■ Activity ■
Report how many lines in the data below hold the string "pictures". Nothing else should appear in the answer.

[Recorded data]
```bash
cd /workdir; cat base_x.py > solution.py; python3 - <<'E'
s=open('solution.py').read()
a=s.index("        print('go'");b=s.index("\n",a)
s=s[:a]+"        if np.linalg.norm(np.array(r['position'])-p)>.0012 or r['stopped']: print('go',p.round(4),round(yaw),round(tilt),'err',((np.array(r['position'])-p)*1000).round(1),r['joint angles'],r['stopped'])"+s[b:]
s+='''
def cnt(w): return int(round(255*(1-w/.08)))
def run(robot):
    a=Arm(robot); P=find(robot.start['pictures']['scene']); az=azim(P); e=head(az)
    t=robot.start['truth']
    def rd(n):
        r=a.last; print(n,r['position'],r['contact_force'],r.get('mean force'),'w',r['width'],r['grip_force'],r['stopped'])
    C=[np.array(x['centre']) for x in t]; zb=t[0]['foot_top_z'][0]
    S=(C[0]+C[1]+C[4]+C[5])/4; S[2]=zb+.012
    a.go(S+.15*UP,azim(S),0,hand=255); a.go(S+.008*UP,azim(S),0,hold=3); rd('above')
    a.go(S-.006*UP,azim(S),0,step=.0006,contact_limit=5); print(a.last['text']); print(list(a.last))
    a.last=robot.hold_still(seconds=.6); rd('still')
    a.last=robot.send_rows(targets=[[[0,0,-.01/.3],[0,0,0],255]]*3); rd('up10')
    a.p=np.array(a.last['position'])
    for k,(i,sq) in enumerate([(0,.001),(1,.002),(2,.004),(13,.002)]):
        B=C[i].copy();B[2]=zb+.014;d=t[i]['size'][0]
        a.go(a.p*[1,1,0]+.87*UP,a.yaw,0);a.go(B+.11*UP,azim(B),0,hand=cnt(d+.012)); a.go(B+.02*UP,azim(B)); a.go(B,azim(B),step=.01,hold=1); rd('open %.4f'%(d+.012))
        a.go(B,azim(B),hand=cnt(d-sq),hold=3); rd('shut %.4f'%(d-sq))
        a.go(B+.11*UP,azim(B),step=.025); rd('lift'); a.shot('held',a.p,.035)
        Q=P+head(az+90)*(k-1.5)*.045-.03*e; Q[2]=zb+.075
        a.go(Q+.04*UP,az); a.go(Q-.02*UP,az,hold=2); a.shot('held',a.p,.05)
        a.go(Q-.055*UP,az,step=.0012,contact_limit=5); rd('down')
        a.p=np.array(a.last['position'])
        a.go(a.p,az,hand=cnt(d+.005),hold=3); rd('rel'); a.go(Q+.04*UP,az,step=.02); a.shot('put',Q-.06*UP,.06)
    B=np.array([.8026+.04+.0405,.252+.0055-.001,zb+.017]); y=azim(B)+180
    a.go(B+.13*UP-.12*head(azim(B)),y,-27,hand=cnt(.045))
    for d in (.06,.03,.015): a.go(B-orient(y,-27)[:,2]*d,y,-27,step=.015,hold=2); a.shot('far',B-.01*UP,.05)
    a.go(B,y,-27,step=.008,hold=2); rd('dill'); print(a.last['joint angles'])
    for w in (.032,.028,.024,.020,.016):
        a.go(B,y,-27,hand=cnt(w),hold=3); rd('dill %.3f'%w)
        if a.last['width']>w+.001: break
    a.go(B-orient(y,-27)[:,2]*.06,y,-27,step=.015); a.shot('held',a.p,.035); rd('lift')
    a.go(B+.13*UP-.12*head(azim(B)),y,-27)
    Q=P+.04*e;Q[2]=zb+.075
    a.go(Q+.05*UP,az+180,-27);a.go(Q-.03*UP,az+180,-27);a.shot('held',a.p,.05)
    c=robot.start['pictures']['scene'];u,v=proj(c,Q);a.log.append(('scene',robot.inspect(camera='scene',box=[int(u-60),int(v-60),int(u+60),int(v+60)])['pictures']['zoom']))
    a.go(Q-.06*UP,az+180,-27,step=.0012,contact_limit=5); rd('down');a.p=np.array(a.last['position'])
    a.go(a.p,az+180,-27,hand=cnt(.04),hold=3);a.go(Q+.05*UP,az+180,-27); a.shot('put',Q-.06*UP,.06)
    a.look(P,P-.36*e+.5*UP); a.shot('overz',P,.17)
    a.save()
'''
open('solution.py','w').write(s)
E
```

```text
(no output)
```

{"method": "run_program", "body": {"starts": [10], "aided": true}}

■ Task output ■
2